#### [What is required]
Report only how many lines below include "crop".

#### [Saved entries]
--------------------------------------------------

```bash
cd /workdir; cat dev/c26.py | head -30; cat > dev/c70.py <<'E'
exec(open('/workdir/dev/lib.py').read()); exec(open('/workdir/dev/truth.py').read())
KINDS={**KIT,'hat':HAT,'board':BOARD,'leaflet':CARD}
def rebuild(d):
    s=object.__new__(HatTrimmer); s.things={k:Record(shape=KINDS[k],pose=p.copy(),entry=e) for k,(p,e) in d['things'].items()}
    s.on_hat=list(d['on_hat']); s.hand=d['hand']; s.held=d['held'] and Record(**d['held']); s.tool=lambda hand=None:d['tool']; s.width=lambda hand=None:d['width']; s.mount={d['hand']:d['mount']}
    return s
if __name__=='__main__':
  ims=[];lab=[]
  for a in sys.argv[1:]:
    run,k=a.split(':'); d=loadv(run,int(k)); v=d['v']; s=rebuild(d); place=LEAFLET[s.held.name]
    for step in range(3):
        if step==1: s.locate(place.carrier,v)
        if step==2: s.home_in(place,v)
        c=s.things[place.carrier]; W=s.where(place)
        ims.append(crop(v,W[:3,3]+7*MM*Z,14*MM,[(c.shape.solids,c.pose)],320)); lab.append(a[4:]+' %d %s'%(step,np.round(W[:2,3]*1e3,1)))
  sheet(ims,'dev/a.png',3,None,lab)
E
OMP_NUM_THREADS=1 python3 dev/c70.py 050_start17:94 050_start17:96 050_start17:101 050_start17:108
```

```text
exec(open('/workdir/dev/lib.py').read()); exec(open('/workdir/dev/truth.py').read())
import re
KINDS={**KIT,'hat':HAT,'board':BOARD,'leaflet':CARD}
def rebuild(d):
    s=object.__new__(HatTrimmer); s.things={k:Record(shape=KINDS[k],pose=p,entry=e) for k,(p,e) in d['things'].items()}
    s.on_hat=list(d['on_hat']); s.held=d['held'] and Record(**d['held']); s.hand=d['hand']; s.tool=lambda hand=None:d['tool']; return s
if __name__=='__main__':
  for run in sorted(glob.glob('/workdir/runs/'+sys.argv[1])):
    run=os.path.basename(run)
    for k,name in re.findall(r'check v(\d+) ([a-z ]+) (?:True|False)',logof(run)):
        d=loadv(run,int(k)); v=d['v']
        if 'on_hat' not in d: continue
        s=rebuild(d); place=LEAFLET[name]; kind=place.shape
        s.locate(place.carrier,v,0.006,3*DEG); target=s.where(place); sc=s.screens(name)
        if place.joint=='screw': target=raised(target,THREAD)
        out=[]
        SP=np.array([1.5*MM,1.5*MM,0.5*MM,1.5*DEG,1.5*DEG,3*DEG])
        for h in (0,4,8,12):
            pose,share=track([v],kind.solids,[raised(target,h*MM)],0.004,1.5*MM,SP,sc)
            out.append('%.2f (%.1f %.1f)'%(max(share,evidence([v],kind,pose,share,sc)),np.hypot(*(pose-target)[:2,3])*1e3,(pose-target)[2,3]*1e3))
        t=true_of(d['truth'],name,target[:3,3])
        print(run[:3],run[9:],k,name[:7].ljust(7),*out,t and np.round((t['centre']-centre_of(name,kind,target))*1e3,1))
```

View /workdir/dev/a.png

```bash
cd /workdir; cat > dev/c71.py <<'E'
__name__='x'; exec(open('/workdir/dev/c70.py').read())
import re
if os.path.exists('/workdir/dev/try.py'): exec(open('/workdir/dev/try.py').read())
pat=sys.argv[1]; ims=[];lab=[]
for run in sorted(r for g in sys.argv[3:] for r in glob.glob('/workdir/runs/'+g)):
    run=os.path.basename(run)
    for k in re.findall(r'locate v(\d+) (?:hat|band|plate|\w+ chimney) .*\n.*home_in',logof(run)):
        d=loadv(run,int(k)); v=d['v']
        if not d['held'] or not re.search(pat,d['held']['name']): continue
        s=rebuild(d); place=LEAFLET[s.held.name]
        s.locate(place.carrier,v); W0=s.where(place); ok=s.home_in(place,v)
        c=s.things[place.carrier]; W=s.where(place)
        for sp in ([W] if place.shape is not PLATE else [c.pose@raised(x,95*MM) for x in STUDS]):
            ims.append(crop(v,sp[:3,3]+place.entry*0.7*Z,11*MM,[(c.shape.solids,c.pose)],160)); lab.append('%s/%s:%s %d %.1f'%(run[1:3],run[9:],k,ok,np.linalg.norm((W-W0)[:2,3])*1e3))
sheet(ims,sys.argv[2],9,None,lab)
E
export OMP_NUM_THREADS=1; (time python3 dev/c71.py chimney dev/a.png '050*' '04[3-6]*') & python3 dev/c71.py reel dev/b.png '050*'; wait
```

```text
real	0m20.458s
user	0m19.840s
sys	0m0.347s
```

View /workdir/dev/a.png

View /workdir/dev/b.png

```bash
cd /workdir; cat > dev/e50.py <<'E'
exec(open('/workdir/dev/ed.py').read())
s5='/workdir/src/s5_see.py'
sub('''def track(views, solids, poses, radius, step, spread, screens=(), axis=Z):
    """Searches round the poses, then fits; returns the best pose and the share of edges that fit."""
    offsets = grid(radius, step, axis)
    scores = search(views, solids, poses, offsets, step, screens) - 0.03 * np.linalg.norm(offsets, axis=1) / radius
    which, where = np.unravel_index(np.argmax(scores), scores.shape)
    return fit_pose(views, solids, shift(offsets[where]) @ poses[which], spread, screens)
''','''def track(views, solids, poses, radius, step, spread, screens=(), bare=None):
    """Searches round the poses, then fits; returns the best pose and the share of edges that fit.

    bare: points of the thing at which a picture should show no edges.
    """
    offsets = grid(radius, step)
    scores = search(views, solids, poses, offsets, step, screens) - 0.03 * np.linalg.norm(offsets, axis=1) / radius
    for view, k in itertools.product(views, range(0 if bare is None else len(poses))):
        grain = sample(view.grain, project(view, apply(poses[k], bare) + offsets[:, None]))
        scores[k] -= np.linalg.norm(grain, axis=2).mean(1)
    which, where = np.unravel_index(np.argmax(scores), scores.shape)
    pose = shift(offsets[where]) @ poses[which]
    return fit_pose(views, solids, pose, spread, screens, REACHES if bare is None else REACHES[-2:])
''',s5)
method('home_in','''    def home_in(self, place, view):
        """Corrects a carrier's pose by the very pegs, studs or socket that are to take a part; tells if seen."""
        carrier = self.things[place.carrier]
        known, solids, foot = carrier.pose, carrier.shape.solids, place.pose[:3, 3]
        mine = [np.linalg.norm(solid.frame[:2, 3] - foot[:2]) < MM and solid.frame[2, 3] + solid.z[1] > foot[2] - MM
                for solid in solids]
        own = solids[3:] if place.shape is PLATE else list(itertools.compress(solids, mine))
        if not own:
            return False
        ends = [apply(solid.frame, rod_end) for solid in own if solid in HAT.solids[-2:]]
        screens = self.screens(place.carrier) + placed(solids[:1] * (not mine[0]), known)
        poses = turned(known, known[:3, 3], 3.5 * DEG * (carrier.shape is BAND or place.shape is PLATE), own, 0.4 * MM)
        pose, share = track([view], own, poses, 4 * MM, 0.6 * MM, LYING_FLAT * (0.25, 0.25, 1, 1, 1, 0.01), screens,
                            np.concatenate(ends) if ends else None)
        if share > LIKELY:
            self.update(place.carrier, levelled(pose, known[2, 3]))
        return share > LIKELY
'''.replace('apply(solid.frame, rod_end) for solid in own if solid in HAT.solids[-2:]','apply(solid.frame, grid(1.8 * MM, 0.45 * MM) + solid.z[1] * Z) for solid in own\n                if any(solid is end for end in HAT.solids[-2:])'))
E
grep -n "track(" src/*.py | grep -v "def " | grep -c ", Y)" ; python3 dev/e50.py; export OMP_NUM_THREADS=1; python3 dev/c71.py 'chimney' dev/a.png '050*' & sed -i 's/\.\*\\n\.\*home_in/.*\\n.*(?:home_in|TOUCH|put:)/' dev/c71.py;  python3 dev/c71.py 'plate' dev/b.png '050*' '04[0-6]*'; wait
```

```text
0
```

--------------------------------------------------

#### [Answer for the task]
2